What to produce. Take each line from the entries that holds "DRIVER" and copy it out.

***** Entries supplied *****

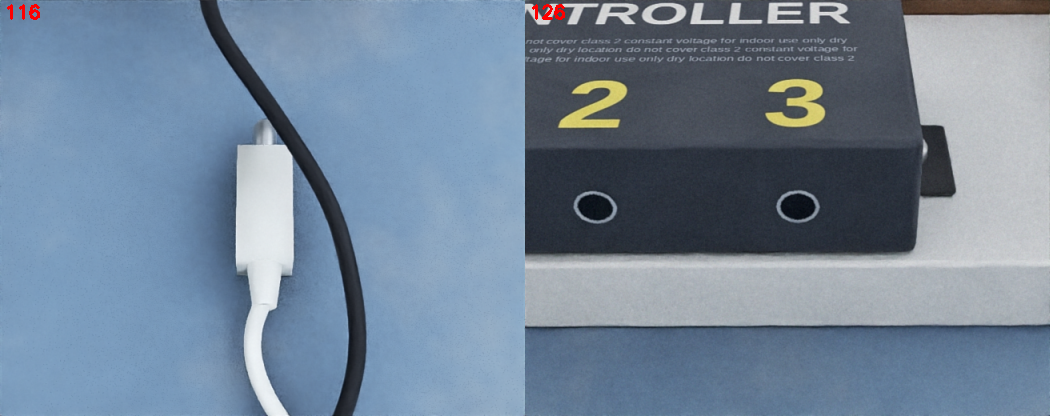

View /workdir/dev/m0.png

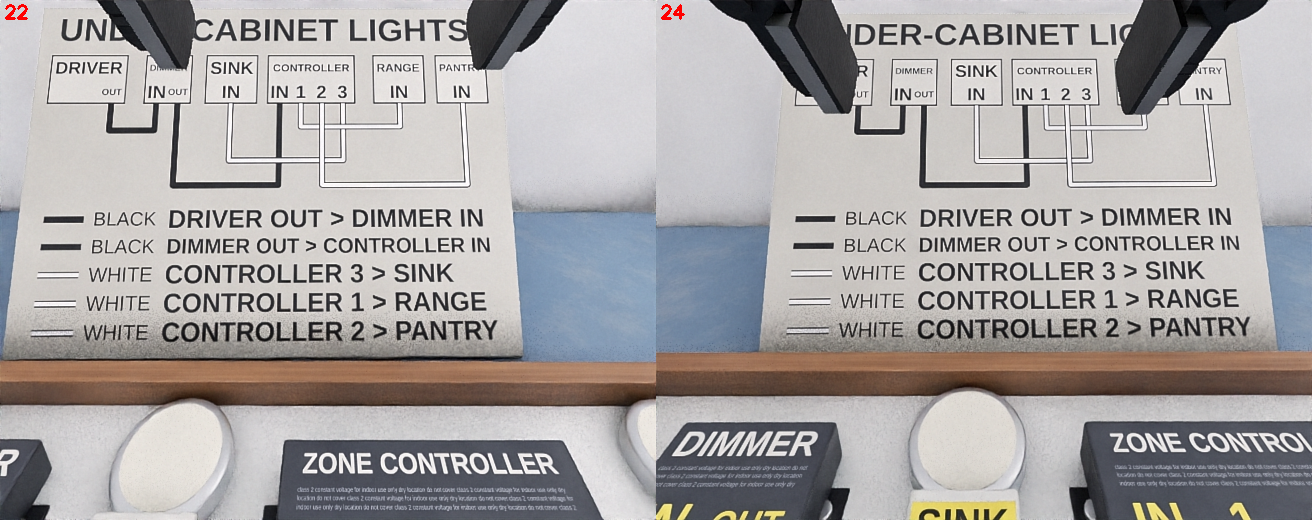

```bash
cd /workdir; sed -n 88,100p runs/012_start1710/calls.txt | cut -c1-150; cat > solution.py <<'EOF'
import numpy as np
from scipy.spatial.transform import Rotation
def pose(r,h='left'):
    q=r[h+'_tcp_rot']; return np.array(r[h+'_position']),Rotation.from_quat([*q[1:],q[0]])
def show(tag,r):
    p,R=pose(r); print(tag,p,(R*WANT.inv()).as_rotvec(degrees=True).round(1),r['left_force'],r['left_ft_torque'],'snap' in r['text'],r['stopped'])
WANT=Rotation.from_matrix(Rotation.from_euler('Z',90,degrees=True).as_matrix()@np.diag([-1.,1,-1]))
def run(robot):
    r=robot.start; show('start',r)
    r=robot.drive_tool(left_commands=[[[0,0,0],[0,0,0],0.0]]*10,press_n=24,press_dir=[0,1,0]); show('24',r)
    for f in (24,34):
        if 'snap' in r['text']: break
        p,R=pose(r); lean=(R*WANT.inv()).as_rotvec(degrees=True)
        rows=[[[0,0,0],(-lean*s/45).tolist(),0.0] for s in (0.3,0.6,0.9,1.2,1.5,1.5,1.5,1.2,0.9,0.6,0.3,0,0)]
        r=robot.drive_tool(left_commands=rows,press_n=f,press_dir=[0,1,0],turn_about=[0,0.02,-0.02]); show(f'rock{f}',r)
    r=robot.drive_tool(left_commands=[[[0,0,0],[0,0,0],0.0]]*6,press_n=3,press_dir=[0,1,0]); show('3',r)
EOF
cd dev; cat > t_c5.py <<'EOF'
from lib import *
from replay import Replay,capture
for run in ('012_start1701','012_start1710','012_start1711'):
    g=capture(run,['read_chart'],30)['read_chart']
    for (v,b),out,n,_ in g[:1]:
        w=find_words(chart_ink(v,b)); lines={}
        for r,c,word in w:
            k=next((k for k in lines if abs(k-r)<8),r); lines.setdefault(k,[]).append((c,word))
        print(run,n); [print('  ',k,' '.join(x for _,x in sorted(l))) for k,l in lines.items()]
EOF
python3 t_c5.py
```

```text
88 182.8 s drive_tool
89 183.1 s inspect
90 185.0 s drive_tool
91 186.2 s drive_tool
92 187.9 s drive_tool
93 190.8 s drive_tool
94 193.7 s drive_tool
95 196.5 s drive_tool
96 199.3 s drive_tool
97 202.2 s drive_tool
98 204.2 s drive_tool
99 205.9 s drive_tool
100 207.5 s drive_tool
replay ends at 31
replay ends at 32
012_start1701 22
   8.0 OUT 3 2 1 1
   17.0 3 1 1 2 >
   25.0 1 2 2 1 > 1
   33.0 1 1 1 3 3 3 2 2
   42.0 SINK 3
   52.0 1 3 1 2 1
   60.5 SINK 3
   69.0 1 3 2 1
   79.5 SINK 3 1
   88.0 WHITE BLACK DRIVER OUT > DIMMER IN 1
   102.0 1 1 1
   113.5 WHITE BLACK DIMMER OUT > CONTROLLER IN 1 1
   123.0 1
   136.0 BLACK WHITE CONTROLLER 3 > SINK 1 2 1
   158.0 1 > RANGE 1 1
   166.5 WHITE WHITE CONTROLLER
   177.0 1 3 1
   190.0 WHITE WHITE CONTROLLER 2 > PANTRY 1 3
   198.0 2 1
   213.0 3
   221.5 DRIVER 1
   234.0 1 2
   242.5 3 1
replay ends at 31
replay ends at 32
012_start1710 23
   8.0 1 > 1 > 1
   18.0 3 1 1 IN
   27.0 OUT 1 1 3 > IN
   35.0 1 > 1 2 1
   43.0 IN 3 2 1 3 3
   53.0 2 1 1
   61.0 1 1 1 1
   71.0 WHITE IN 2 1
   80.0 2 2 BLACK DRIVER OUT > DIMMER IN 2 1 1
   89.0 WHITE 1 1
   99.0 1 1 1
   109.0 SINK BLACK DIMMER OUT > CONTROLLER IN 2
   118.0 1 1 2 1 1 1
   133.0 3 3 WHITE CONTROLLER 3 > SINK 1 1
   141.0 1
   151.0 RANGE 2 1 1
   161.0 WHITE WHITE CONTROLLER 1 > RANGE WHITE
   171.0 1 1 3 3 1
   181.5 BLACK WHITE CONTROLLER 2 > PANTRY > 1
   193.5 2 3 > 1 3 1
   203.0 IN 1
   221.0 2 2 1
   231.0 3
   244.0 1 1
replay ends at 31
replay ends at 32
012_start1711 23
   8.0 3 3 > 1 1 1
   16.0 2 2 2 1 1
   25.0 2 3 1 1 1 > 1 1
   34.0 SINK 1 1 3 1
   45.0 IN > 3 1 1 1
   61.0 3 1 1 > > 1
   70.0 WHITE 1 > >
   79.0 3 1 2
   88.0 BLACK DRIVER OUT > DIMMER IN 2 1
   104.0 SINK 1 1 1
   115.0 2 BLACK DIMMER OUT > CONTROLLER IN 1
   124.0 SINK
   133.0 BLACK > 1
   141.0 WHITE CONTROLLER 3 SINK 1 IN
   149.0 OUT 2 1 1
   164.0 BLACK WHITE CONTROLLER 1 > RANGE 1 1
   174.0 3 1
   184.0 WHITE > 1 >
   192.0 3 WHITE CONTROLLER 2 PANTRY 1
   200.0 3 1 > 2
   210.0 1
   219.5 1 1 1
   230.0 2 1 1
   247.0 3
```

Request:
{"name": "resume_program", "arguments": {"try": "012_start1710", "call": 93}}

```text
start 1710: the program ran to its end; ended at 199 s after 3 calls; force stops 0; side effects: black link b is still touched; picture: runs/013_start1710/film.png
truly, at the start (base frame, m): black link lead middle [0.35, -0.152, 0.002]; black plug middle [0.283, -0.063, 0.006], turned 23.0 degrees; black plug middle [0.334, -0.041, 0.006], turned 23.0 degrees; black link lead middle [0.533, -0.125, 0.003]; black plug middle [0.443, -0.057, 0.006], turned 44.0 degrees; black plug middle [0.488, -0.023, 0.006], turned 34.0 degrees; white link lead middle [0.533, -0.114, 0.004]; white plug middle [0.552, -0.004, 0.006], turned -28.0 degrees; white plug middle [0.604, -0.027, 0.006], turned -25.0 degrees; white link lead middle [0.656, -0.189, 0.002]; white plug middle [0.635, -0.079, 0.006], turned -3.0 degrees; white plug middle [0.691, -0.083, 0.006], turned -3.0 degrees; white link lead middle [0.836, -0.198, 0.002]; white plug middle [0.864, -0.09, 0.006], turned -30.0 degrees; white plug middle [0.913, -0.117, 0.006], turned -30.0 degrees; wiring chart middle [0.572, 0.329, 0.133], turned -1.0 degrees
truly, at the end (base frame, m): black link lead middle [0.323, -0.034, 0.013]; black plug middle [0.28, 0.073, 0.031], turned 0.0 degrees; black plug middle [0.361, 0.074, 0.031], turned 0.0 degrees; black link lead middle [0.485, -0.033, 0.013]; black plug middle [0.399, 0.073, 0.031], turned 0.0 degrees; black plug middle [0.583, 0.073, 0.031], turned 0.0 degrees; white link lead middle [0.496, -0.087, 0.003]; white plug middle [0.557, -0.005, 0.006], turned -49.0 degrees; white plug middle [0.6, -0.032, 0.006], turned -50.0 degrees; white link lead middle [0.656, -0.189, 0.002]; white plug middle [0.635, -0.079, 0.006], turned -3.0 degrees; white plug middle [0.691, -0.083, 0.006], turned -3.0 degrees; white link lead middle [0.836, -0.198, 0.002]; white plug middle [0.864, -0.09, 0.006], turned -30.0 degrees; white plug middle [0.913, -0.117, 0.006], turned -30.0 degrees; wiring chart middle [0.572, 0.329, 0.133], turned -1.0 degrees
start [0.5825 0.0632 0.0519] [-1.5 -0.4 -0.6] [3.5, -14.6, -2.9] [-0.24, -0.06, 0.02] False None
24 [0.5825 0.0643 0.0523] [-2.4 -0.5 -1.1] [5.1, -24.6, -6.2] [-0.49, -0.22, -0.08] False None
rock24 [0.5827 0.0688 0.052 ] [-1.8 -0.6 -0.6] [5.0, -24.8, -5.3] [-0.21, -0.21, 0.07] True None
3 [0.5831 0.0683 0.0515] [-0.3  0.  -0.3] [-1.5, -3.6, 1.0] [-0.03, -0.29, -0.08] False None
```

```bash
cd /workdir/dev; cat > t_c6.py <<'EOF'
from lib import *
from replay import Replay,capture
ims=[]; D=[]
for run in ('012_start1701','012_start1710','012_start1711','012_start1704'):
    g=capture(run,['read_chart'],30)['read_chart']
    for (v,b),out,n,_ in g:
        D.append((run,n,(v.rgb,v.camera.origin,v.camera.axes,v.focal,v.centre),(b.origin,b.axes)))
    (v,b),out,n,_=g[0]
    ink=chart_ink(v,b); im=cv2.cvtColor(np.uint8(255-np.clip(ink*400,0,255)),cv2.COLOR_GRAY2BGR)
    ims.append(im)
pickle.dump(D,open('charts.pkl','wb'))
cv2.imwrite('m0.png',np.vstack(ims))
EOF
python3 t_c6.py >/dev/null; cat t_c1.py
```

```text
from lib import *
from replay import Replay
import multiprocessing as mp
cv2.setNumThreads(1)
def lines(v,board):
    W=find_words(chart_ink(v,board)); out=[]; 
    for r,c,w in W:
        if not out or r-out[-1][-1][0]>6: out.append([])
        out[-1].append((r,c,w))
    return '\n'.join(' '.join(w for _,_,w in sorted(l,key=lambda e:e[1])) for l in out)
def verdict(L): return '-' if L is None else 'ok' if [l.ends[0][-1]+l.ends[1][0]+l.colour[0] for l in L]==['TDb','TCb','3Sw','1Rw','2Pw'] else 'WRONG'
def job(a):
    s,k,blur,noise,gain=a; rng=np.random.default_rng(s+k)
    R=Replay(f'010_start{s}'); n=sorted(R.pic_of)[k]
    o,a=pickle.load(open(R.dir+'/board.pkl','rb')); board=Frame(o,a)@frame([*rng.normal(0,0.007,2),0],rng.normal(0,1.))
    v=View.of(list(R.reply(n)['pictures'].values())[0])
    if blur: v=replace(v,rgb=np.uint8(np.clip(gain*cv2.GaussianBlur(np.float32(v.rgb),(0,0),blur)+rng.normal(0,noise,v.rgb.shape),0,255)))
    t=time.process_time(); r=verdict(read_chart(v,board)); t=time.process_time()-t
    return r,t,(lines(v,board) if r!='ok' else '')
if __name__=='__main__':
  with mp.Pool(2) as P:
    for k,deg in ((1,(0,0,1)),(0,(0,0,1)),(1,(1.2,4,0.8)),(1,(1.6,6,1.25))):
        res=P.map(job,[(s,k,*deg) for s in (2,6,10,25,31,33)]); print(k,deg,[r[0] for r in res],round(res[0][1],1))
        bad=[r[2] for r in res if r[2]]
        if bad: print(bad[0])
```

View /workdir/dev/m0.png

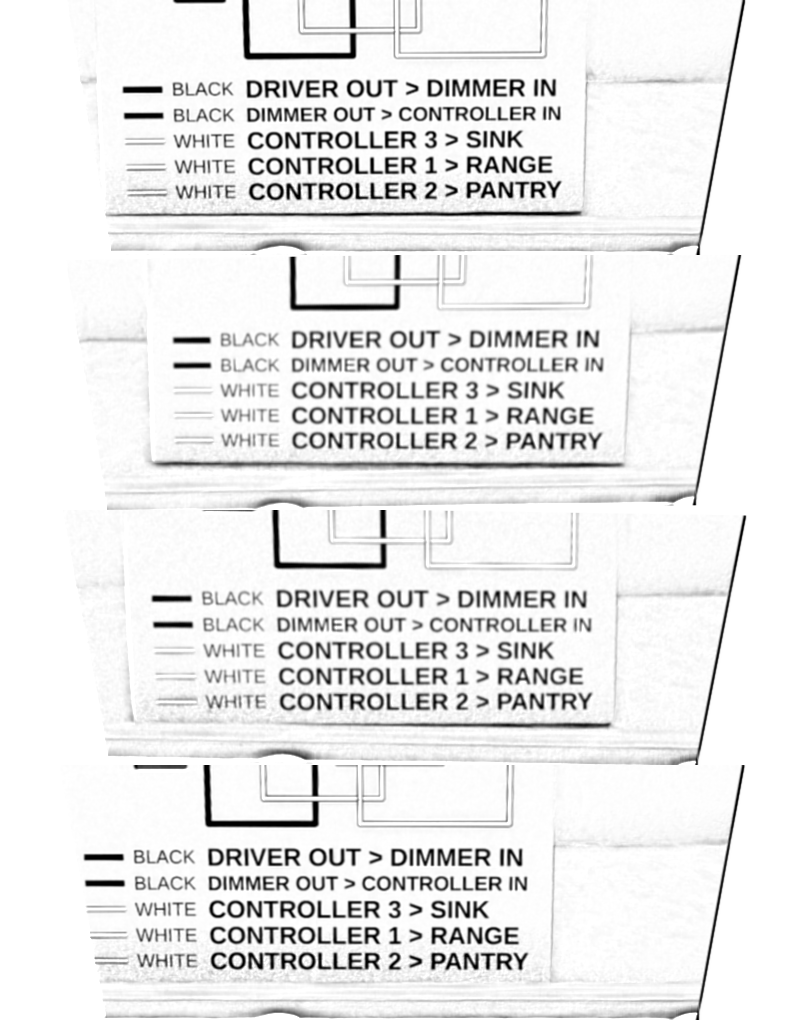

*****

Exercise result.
   88.0 WHITE BLACK DRIVER OUT > DIMMER IN 1
   221.5 DRIVER 1
   80.0 2 2 BLACK DRIVER OUT > DIMMER IN 2 1 1
   88.0 BLACK DRIVER OUT > DIMMER IN 2 1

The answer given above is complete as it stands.